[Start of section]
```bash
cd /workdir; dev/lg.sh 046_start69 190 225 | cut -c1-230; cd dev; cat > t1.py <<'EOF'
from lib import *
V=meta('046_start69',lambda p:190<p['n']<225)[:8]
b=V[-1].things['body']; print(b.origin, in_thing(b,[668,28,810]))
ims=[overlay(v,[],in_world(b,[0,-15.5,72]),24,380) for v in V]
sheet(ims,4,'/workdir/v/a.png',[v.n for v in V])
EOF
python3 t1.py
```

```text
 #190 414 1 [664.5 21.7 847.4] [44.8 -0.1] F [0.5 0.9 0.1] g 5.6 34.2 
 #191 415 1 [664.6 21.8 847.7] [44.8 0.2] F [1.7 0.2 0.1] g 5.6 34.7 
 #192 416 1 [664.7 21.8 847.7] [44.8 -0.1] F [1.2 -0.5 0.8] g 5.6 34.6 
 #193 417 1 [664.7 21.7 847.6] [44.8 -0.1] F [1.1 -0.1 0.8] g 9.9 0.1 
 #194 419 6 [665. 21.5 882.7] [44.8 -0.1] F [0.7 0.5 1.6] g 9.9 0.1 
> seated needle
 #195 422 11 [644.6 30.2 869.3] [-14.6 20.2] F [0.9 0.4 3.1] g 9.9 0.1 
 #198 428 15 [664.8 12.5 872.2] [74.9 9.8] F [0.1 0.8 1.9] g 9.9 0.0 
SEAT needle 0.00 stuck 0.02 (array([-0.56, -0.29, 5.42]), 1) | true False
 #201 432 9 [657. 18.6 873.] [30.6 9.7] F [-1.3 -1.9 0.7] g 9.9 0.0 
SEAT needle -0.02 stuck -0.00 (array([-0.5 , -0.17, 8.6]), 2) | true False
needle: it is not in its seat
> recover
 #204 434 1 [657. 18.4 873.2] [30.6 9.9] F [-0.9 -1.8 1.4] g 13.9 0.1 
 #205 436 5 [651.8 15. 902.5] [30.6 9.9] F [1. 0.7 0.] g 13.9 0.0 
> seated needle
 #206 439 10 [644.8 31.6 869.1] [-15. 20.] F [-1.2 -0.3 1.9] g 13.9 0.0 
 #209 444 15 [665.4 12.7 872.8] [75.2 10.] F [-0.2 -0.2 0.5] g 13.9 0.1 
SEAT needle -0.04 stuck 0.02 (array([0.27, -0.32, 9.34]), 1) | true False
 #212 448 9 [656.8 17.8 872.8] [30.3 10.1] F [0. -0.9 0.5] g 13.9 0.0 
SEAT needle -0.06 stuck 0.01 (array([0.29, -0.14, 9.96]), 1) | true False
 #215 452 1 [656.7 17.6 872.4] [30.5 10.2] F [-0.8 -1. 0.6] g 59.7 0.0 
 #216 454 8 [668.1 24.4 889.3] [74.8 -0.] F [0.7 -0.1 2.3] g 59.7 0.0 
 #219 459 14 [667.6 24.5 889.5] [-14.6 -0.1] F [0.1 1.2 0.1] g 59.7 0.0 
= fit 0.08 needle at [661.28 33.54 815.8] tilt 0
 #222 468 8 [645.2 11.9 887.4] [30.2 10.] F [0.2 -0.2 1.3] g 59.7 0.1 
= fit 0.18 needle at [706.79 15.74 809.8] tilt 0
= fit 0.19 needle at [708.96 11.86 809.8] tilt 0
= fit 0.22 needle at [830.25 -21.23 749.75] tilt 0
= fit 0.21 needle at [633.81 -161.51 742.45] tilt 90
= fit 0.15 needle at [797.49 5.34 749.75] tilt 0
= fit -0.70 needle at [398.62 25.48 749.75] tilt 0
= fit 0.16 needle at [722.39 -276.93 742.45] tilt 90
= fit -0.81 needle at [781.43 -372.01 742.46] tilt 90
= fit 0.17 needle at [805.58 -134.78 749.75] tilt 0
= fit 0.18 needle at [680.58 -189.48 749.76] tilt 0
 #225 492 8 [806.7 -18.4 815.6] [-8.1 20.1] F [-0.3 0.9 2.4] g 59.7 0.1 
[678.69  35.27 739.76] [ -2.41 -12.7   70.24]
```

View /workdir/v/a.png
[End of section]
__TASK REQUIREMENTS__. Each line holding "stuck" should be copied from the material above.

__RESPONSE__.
SEAT needle 0.00 stuck 0.02 (array([-0.56, -0.29, 5.42]), 1) | true False
SEAT needle -0.02 stuck -0.00 (array([-0.5 , -0.17, 8.6]), 2) | true False
SEAT needle -0.04 stuck 0.02 (array([0.27, -0.32, 9.34]), 1) | true False
SEAT needle -0.06 stuck 0.01 (array([0.29, -0.14, 9.96]), 1) | true False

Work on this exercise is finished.